Listening to the reasonable-sounding James Brokenshire,
it is clear the government is very keen we should all be immensely proud of our
contribution towards alleviating the plight of the millions of Syrian refugees,
forced to flee their homes by the wretched, increasingly fractured conflict in
the country.
And we must not for a second think its problems over net
migration have in any way impacted upon the United Kingdom only accepting 90
refugees in the last year.
The immigration minister was speaking as an Urgent
Question had been asked in the House of Commons about the government’s failure
to accept appeals from the UN High Commissioner for Refugees (UNHCR) to
increase the numbers of refugees allowed into the country.
Overall, Western countries have agreed they will resettle
up to 100,000 Syrian refugees over the next few months. This is not a tiny
number but only a dent in the 3.2million people who have fled the country and
meagre in comparison to the almost 1.2million in Lebanon, 1.1million in Turkey
and 630,000 in Jordan. And the UK and the United States have refused to commit
to any increase whatsoever. Nevertheless, the country should be very proud of
our efforts, as James Brokenshire said on ten separate occasions, variations
along the lines of this:
‘This government and this country can be proud of what we
are doing through this assistance and our political focus – and, yes, through the
vulnerable persons relocation scheme in providing asylum.’

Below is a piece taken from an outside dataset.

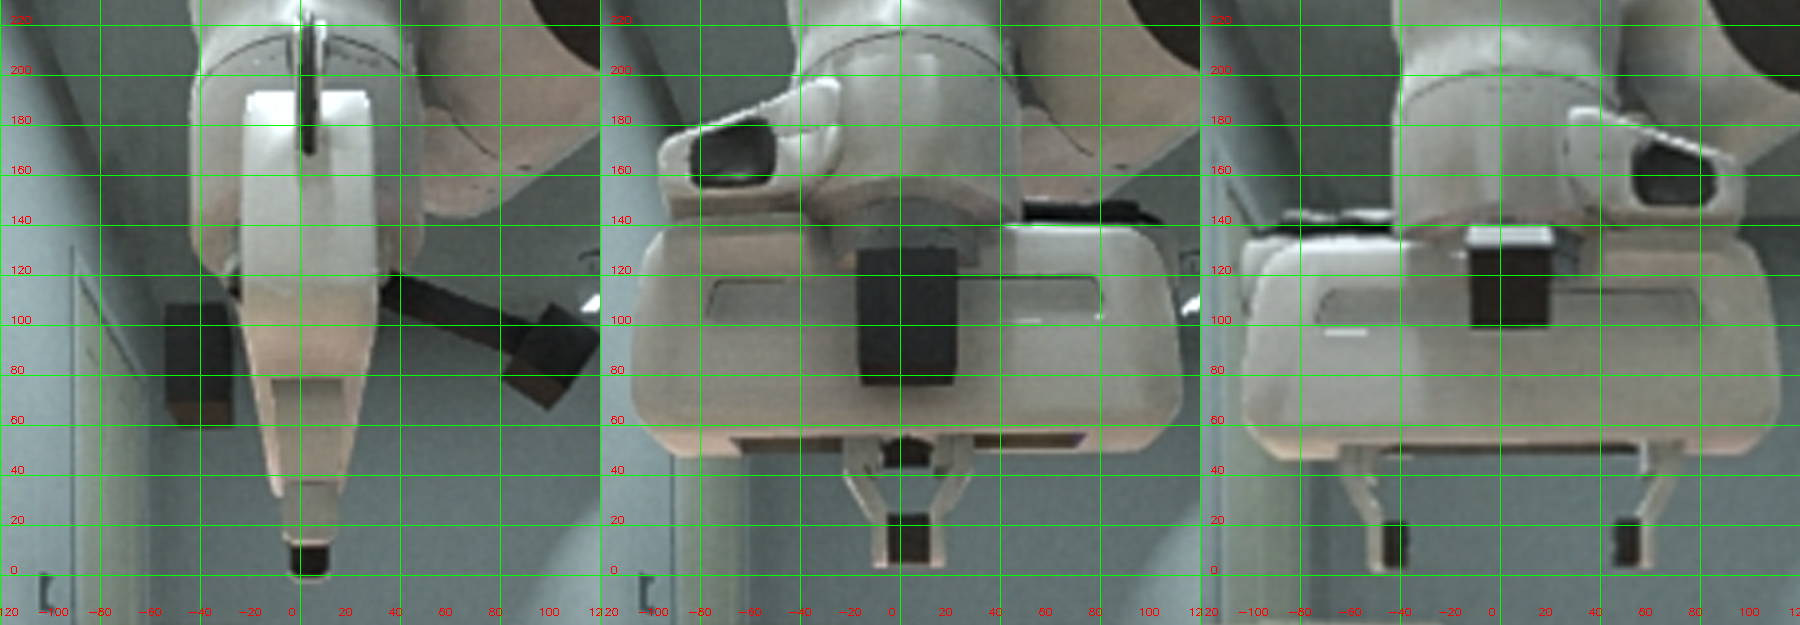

It is certainly true that the UK is donating more aid to
the Syrian crisis than all other countries bar the US. This is the biggest
refugee crisis of our generation by a considerable margin. As well as the 3.2m
who have escaped the violence by leaving the country, 6.5million Syrians are
displaced within the country. The United Kingdom has committed £700million towards
humanitarian relief. The focus of this money is to alleviate the suffering of
refugees being hosted in neighbouring countries, providing water for up to
11.5million people, supporting 600,000 medical consultations and funding
5.2million monthly food rations. This is all hugely valuable work for which the
government should rightly be applauded.
But to continually claim a decent number of refugees are
being offered asylum here stretches credulity. Moreover, it bears no historical
comparison either with previous crises of a similar scale. For example, Britain
accepted 25,000 Ugandan Asians after Idi Amin expelled them in 1972; 4,455
Kosovan refugees were airlifted here between April 25 and June 25, 1999 and by
the end of 2002, there were 1,575 Rwandan refugees still in the UK.
Time after time, Brokenshire repeated the line that the
vulnerable persons relocation scheme was working effectively, liasing ‘closely with
the United Nations High Commissioner for Refugees to identify the most vulnerable
cases displaced by the conflict in Syria and to relocate them to the UK’. The
criteria of this scheme must awfully strict for only 90 possible cases to have
so far been identified. Either that, or those carrying out the work are
being staggeringly inefficient.
After Yvette Cooper suggested the government’s reluctance
to take in more refugees might ‘cloud their conscience over helping refugees’.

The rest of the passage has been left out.